Adaptive Reward-Free Exploration
This work addresses sample efficiency in reinforcement learning for scenarios where rewards are unknown, offering incremental improvements in theoretical bounds.
The paper tackles reward-free exploration in reinforcement learning by proposing an adaptive algorithm, RF-UCRL, that reduces MDP estimation error, achieving a sample complexity of order (SAH^4/ε^2)(log(1/δ) + S) episodes to output an ε-approximation of the optimal policy with probability 1-δ, improving over existing bounds in small ε and δ regimes.
Reward-free exploration is a reinforcement learning setting studied by Jin et al. (2020), who address it by running several algorithms with regret guarantees in parallel.

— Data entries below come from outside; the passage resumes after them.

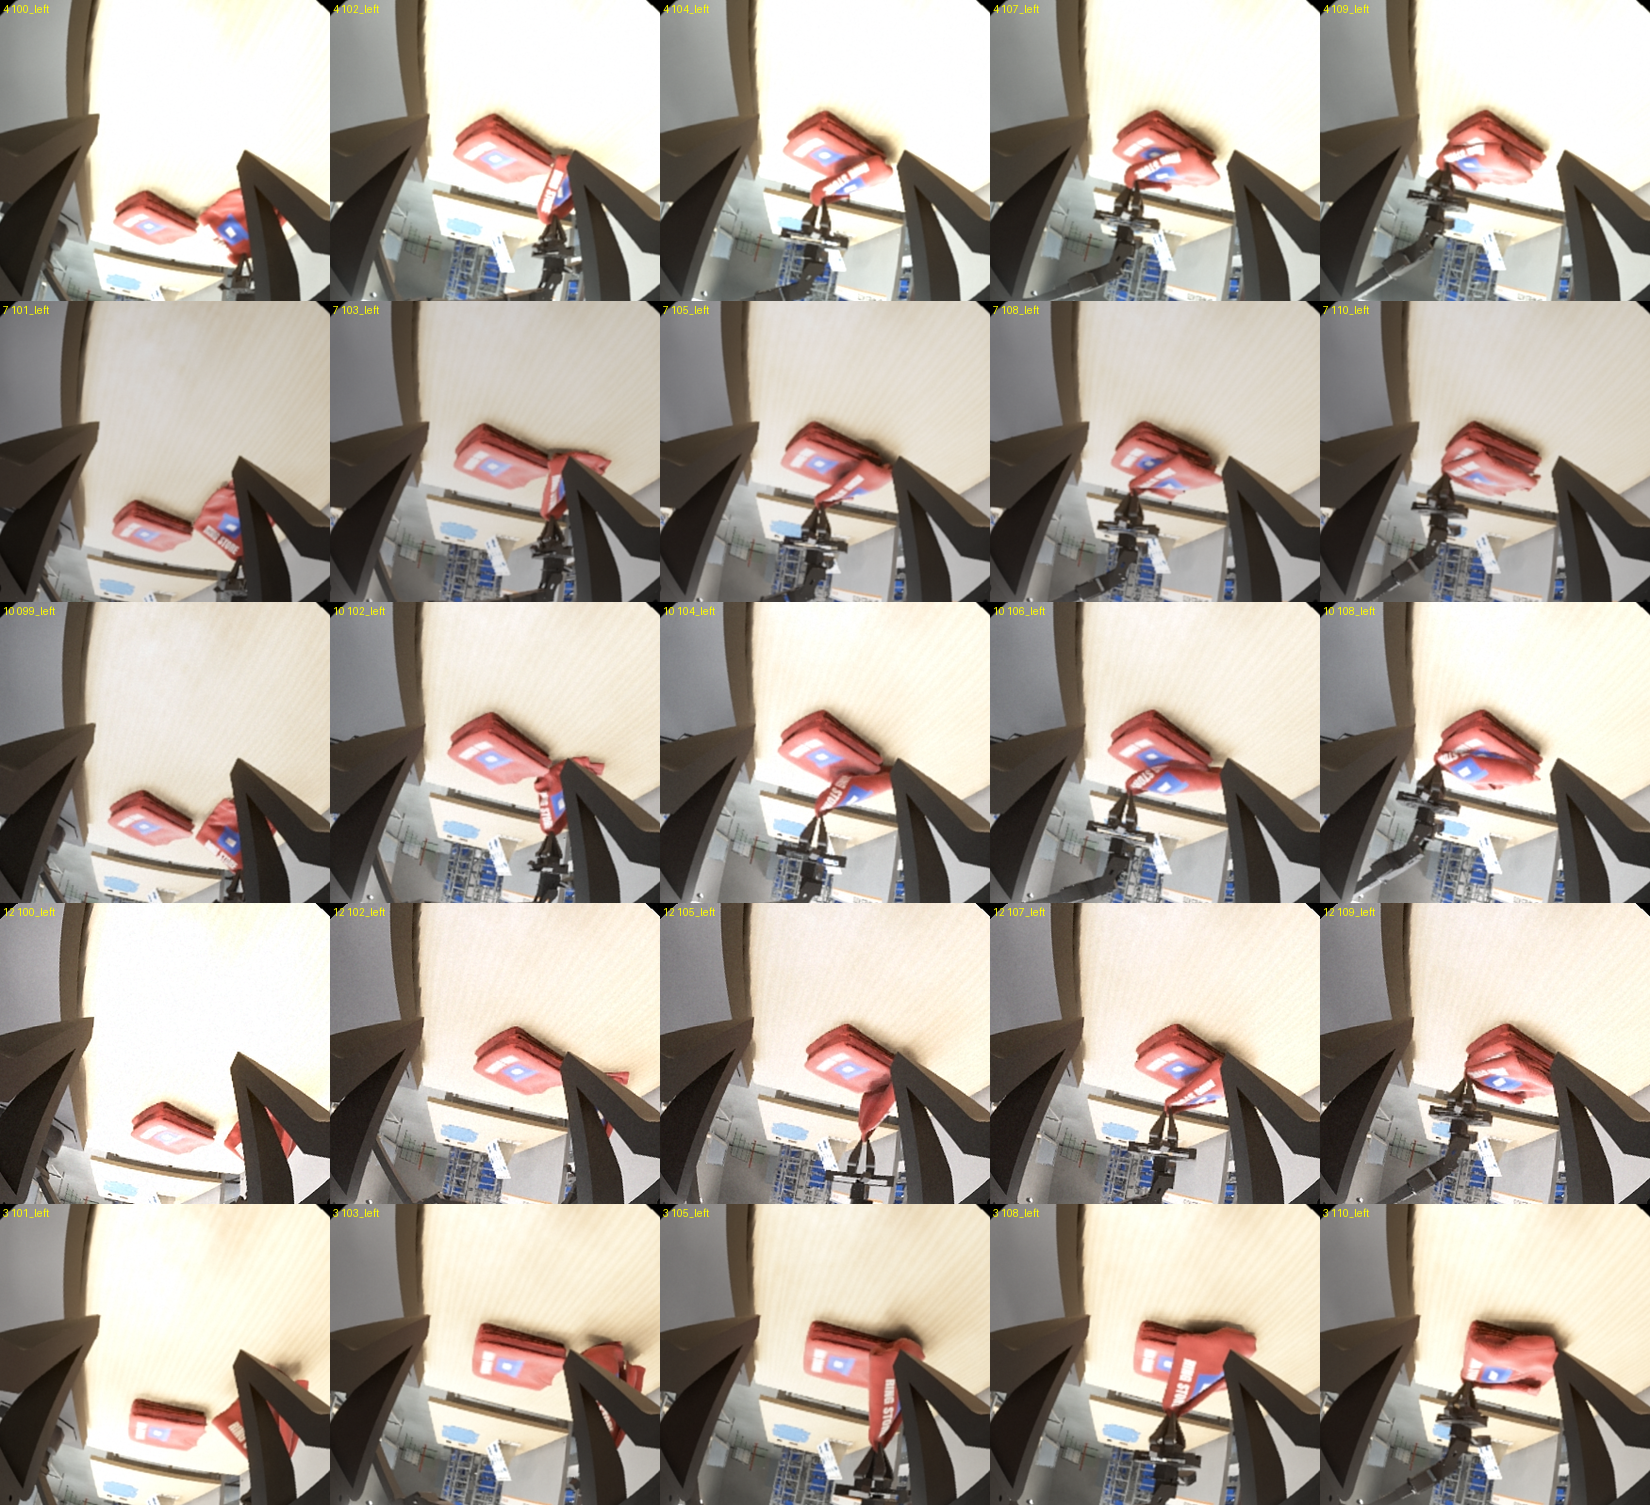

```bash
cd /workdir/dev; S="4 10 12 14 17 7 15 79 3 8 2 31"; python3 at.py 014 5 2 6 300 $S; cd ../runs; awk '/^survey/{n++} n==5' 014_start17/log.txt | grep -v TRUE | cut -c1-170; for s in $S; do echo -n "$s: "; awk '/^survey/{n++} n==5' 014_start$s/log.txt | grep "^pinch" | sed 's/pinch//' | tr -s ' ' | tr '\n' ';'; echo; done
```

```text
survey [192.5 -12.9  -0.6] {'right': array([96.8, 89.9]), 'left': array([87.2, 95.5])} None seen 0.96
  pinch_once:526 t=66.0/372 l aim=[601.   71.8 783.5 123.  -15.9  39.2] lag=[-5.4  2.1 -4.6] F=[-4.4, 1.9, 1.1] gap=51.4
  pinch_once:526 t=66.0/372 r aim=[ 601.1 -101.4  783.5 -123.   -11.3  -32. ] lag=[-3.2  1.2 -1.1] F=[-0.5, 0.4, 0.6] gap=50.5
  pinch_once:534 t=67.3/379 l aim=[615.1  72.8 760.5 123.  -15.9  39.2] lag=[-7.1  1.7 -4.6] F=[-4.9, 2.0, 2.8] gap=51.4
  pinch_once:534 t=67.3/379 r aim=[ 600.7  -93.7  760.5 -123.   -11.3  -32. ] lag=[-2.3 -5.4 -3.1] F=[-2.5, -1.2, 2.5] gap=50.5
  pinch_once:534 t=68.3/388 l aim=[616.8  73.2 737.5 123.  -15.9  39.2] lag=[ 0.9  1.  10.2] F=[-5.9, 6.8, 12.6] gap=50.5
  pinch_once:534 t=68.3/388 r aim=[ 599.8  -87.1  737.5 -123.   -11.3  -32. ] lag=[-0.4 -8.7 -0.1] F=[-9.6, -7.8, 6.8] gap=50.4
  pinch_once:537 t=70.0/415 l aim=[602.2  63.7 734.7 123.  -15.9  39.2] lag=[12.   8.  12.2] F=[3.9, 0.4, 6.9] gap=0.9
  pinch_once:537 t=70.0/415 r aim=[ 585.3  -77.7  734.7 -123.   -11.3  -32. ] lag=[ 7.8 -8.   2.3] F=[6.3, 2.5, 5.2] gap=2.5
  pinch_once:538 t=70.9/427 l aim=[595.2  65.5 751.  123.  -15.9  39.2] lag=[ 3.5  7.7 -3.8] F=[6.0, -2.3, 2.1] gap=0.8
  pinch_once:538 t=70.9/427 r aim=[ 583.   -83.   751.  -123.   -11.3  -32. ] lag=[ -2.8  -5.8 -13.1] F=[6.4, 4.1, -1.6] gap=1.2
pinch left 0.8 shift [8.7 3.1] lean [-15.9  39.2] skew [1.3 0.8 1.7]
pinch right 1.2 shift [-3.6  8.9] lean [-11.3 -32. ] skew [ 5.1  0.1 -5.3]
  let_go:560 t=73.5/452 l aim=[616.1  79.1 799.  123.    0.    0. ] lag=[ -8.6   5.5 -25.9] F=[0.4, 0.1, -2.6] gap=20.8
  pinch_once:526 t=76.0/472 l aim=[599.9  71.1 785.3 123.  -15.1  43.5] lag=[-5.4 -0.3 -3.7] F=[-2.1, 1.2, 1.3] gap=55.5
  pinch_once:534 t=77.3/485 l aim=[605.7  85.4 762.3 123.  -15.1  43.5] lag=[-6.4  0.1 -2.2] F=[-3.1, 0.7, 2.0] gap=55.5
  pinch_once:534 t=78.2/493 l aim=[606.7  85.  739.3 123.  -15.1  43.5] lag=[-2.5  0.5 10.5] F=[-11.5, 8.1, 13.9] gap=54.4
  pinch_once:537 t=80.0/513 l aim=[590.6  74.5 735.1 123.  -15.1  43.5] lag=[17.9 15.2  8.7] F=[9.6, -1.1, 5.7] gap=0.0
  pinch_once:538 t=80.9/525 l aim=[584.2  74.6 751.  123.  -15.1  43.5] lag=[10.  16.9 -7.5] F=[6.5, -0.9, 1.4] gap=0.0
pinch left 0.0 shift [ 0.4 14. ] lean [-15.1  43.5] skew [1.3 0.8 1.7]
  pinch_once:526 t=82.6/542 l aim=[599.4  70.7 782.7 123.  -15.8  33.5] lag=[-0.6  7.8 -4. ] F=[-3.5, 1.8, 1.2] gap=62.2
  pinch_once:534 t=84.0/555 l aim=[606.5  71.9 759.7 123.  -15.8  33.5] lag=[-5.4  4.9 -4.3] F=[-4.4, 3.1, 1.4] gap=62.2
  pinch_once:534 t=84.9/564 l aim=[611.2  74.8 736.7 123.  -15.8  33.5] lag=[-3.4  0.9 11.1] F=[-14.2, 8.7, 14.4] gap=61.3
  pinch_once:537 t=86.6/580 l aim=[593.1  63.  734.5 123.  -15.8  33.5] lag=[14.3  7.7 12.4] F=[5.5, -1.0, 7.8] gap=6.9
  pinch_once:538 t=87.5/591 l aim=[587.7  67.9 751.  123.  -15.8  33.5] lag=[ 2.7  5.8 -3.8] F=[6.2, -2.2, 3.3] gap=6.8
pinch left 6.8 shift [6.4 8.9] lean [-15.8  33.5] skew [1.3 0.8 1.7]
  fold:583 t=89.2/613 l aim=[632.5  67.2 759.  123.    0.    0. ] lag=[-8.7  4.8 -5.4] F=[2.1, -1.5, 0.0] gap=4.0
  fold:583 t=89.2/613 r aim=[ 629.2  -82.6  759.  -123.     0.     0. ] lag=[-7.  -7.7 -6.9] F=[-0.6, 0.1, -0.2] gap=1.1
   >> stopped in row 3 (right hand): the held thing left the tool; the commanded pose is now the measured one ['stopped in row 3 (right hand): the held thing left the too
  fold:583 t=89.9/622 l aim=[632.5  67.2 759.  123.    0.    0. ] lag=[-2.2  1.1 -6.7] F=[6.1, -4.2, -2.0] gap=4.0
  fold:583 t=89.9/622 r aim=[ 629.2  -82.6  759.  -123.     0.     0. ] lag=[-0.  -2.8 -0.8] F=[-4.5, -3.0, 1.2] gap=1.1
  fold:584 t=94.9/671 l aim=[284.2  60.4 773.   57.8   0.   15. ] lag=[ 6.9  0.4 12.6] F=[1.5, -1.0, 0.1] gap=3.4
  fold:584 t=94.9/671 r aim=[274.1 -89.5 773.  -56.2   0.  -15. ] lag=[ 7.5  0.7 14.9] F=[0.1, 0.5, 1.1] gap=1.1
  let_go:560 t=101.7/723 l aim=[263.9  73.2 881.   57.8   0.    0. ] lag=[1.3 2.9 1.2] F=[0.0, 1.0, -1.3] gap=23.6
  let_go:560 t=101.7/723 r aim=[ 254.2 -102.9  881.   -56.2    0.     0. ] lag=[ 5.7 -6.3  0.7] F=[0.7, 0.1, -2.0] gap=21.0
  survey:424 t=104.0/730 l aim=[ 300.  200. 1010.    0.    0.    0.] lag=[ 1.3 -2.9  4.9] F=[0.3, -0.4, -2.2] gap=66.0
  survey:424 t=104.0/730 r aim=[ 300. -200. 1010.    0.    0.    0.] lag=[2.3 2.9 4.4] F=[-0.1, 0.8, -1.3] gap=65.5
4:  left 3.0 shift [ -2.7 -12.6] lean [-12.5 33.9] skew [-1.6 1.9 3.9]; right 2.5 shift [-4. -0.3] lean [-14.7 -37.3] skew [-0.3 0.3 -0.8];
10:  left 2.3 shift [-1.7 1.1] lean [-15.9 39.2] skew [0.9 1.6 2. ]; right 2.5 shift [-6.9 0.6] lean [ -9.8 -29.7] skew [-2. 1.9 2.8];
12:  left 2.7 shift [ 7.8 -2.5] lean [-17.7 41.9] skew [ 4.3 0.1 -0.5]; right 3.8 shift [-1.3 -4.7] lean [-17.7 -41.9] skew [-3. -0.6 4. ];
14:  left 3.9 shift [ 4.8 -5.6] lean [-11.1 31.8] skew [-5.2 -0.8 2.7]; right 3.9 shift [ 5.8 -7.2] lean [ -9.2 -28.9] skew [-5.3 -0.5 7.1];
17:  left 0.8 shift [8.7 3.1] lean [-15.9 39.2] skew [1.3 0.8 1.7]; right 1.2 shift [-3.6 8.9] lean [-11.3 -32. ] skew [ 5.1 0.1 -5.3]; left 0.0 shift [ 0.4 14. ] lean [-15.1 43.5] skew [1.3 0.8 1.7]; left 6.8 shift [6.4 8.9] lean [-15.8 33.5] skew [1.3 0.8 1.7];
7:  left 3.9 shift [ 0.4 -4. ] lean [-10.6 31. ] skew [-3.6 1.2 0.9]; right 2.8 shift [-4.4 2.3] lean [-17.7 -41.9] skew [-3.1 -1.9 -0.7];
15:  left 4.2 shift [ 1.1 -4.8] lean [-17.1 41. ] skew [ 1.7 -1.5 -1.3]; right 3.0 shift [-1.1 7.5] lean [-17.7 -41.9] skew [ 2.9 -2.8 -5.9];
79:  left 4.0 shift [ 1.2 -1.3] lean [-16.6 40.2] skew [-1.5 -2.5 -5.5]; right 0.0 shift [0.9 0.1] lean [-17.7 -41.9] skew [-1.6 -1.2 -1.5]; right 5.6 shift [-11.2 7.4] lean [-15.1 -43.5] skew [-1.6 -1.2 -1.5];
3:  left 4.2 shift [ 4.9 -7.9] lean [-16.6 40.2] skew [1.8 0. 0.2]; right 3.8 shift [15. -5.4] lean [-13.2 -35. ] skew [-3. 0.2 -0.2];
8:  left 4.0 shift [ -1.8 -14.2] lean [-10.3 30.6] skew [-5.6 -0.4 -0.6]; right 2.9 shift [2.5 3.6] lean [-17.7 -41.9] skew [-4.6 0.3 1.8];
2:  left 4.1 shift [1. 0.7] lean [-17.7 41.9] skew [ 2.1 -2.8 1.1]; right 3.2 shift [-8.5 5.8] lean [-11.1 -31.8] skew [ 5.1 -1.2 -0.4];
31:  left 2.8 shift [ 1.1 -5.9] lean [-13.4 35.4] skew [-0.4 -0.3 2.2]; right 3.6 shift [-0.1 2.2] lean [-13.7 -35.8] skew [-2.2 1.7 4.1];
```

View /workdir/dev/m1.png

In our work, we instead give a more natural adaptive approach for reward-free exploration which directly reduces upper bounds on the maximum MDP estimation error. We show that, interestingly, our reward-free UCRL algorithm can be seen as a variant of an algorithm of Fiechter from 1994, originally proposed for a different objective that we call best-policy identification. We prove that RF-UCRL needs of order $({SAH^4}/{\varepsilon^2})(\log(1/δ) + S)$ episodes to output, with probability $1-δ$, an $\varepsilon$-approximation of the optimal policy for any reward function. This bound improves over existing sample-complexity bounds in both the small $\varepsilon$ and the small $δ$ regimes. We further investigate the relative complexities of reward-free exploration and best-policy identification.